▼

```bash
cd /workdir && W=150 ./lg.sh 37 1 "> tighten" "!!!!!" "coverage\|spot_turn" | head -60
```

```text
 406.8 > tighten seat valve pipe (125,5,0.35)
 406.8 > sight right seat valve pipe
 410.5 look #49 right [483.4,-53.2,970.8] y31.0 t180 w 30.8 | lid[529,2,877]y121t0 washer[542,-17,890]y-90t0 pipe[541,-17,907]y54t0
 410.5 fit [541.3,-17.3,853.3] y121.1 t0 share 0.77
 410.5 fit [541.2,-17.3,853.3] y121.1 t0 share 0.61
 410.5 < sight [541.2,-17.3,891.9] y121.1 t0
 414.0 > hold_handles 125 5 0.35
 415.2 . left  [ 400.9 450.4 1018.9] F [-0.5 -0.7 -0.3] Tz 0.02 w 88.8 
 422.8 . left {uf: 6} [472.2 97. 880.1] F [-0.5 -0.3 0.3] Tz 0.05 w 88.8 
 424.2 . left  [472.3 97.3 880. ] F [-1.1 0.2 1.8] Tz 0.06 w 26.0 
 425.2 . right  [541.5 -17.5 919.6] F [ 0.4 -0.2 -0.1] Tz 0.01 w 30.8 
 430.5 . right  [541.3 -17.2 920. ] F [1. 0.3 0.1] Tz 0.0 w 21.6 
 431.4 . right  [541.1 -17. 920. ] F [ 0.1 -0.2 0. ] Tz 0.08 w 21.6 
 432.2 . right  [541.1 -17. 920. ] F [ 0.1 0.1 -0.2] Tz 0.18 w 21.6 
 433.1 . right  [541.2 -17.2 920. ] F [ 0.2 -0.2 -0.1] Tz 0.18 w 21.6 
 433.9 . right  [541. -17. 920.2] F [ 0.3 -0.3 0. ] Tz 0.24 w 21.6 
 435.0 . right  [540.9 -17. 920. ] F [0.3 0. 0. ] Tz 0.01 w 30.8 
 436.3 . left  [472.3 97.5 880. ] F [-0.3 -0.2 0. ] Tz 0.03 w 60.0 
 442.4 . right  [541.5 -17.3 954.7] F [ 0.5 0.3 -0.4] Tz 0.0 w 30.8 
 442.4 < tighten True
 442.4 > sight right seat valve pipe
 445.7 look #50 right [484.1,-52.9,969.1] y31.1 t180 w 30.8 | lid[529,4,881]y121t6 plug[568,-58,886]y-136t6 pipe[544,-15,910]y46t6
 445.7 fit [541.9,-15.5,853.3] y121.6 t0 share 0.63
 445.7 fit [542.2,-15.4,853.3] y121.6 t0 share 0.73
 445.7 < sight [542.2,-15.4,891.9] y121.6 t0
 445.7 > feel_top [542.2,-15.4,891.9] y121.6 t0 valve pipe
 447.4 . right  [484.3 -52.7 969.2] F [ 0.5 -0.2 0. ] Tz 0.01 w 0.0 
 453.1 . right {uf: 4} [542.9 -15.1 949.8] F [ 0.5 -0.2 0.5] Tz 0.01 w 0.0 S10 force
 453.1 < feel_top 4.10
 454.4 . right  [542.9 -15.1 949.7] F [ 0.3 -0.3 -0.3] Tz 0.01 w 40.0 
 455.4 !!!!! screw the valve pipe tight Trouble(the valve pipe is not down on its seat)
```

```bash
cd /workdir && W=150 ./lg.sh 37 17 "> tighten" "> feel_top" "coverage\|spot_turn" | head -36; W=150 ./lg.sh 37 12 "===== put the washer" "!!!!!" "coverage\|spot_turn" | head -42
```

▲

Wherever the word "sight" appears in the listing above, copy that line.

 406.8 > sight right seat valve pipe
 410.5 < sight [541.2,-17.3,891.9] y121.1 t0
 442.4 > sight right seat valve pipe
 445.7 < sight [542.2,-15.4,891.9] y121.6 t0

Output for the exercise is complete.